EBRI’s latest report says we’re at the “tipping point” of employer-sponsored health insurance. But it’s not a tipping point for dropping insurance benefits; it’s a tipping point for changing the status quo of how these benefits are delivered.

In The Future of Employment-Based Health Benefits, the Employee Benefits Research Institute asks whether employers have reached the point when they will stop providing health benefits. Data do not show that health benefits are disappearing from the workplace. Nonetheless, some employers believe that the current system of providing benefits is inefficient, lacks transparency, and is “not intelligent.”

Employers concur that the current state of health benefits provision is unsustainable.

Two wild cards that could tip the scale toward employers dropping health benefits are:

1. A major employer dropping health benefits, which would be the first of dominoes falling; and,

2. The erosion or elimination of ERISA’s pre-emption of state insurance regulation, which would also lead to employers dropping support for the voluntary insurance system (see Dr.
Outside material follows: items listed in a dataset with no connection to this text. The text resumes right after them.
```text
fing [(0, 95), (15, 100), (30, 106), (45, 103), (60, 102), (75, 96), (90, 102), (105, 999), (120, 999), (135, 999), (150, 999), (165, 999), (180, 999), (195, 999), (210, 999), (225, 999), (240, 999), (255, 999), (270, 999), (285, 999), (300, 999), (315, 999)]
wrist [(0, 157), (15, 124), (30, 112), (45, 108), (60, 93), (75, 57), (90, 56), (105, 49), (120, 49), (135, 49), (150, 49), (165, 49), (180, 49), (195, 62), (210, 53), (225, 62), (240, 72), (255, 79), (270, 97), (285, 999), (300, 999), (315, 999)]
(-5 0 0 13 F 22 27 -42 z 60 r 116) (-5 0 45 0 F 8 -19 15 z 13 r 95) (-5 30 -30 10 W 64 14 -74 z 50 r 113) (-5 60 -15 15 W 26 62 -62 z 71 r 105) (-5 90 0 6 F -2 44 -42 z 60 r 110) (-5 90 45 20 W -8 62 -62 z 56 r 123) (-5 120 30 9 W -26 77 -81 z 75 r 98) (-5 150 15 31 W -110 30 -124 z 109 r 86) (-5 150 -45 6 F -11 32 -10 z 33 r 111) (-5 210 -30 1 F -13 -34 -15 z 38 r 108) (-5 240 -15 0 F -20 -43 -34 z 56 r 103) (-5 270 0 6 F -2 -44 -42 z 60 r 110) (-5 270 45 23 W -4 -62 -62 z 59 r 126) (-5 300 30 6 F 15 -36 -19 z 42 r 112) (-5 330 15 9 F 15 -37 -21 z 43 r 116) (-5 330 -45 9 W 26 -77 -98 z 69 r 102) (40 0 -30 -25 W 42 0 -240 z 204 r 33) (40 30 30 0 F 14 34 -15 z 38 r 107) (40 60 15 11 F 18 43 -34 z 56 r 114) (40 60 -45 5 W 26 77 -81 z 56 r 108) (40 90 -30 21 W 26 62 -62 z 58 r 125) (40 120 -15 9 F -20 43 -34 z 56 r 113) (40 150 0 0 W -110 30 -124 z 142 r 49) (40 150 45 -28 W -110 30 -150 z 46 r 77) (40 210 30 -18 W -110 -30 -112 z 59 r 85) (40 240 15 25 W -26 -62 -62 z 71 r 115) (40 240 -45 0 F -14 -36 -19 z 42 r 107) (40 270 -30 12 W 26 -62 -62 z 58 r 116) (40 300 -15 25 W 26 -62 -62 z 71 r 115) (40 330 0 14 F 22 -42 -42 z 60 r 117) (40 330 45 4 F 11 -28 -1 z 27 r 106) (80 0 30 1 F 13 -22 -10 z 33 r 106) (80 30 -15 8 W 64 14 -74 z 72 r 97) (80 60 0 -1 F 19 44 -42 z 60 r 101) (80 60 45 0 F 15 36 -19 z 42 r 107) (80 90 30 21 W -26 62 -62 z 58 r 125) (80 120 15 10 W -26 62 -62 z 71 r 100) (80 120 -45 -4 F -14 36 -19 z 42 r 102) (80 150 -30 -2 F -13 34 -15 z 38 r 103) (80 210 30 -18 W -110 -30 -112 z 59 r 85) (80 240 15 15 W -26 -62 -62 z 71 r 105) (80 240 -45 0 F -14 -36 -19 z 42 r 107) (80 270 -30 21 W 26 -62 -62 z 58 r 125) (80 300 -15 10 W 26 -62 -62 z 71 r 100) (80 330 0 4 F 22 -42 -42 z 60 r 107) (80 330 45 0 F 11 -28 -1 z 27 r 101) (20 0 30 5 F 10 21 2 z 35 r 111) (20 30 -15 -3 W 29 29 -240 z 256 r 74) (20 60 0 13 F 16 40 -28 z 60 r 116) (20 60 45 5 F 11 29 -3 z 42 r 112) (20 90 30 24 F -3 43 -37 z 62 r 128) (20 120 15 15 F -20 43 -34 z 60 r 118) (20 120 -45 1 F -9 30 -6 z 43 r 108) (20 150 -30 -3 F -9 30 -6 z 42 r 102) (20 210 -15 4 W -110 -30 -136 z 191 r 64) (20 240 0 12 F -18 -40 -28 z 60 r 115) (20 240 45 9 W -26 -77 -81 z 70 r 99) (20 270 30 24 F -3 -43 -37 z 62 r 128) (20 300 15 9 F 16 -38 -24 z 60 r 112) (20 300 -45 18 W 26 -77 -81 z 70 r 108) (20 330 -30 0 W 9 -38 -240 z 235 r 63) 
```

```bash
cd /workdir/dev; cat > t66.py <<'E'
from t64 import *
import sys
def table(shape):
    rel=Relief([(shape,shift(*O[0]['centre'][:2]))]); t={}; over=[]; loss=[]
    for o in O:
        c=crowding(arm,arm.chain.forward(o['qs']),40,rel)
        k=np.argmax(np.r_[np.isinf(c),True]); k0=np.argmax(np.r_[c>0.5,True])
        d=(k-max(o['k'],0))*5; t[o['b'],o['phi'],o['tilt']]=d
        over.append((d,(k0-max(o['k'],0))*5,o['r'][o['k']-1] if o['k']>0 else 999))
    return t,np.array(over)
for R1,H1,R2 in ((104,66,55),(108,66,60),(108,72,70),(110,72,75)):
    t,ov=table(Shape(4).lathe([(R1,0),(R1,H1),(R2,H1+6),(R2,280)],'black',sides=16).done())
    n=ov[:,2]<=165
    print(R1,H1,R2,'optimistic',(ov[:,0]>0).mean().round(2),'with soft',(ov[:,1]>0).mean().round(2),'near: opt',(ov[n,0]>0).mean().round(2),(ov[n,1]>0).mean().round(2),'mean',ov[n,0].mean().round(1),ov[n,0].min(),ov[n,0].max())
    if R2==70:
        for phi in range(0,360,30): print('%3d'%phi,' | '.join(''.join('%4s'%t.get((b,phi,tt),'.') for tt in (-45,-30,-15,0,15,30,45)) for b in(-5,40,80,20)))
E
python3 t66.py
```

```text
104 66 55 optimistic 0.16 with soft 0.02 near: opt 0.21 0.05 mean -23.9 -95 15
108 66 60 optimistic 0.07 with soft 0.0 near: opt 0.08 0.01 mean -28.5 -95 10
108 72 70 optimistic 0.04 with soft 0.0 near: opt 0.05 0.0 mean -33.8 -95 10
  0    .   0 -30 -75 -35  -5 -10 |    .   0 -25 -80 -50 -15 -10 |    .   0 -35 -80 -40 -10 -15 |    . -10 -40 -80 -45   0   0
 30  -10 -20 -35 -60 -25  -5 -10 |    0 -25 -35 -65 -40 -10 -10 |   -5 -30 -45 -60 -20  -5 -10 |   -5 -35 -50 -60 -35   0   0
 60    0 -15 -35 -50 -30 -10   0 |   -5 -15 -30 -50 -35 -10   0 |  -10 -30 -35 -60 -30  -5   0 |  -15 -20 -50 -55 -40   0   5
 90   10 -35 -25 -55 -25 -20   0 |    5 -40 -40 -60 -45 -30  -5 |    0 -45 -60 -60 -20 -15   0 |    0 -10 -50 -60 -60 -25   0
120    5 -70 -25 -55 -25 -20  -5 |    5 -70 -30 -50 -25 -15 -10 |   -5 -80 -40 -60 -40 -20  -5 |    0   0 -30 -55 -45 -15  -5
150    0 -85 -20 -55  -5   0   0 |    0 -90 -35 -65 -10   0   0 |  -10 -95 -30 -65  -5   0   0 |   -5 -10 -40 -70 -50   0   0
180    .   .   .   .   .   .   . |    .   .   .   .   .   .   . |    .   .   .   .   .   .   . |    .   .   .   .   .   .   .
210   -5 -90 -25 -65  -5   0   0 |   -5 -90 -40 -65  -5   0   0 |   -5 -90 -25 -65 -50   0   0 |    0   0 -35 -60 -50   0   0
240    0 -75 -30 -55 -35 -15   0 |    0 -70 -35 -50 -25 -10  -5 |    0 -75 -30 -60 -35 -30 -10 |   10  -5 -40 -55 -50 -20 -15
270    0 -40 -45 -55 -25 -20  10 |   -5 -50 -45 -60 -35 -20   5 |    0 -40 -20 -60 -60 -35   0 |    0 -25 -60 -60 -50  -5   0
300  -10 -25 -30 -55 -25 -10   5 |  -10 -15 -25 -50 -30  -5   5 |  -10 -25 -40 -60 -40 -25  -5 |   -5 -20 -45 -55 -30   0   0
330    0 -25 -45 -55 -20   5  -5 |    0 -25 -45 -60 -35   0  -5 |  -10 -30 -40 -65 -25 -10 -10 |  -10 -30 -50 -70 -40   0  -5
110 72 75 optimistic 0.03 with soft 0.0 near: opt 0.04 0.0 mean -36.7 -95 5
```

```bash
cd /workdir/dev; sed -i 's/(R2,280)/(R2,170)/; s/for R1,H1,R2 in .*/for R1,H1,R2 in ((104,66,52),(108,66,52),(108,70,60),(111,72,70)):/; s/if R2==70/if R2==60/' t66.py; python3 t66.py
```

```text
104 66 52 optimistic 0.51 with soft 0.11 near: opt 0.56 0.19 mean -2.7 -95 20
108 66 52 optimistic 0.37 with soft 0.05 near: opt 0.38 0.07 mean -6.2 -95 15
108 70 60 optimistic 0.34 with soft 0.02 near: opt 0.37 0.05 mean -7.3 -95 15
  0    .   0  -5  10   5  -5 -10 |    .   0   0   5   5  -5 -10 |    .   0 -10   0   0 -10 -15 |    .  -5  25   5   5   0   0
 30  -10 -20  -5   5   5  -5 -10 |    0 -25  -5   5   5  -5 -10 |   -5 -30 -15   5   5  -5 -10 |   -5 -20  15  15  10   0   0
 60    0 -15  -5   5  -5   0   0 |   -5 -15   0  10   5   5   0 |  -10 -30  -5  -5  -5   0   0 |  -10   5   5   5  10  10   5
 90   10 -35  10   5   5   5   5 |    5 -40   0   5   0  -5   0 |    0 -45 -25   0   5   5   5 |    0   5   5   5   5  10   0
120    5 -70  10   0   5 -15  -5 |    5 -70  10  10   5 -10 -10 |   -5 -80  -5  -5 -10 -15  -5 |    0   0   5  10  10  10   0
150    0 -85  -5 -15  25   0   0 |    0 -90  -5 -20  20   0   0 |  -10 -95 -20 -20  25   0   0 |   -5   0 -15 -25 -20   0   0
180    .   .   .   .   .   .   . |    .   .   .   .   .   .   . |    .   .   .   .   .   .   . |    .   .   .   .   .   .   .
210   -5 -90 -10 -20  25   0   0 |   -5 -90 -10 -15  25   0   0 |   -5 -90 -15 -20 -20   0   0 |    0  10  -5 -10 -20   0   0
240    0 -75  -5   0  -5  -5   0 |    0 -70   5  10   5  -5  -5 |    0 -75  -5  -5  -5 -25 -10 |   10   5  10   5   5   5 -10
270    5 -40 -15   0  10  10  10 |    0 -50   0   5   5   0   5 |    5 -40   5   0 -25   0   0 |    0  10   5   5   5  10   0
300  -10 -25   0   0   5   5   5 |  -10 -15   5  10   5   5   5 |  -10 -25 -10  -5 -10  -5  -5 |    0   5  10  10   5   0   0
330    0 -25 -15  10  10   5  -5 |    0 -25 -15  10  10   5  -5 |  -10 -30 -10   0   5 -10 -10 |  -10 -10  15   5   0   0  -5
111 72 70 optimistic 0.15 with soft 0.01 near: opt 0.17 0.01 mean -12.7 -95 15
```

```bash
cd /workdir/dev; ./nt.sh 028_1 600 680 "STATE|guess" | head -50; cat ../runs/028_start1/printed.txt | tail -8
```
David Blumenthal’s article in the July 6, 2006 issue of the New England Journal of Medicine for a good explanation of ERISA’s role in the employer-based health insurance system).

What EBRI’s data clearly demonstrate is that employers want to guarantee access, but not coverage. The fact is that workers are paying more for health benefits today than they were in 2000 (for example, there has been an 86% increase in premiums for employee-only coverage between 2000 and 2006 compared to a 17% increase in the consumer price index in the same period).

EBRI found that there has been erosion in the benefits package in that cost-sharing has not kept pace with inflation.

For the immediate “now,” employers are looking for ways to stem health inflation while focusing on improving worker health.

But EBRI anticipates that employers are, “positioning themselves for the health care debate tied to a new presidency in 2009, and the prominence of the issue leading up to the 2008 election.” The Institute analyzed various employer association proposals, and concluded that they have a lot in common — universally proposing moves from the status quo. So the tipping point in question isn’t the actual willingness to provide health insurance access — but in the “how” that employers go forward in doing so.

Health Populi’s Hot Points: There is virtual unanimity among employers looking forward to a new generation of worker health benefits where the individual worker will have much greater accountability and responsibility. Words employers used to describe employee-individuals in EBRI’s discussions were “disengaged,” and having “entitlement mentalities.” As we get closer to the 2008 elections, look for the employer groups to lobby for proposals where individuals (workers) take on more clinical- and account-management responsibilities for their own health. The plans that employers are proposing would involve an account where employers would provide a certain amount of funding, but employees will be responsible for making decisions on how to allocate that fund stream. The implication is that a whole lot more useful information had better be promulgated in the health marketplace or we’ll wind up with well-intentioned health insurance access and even lower take-up rates among consumers.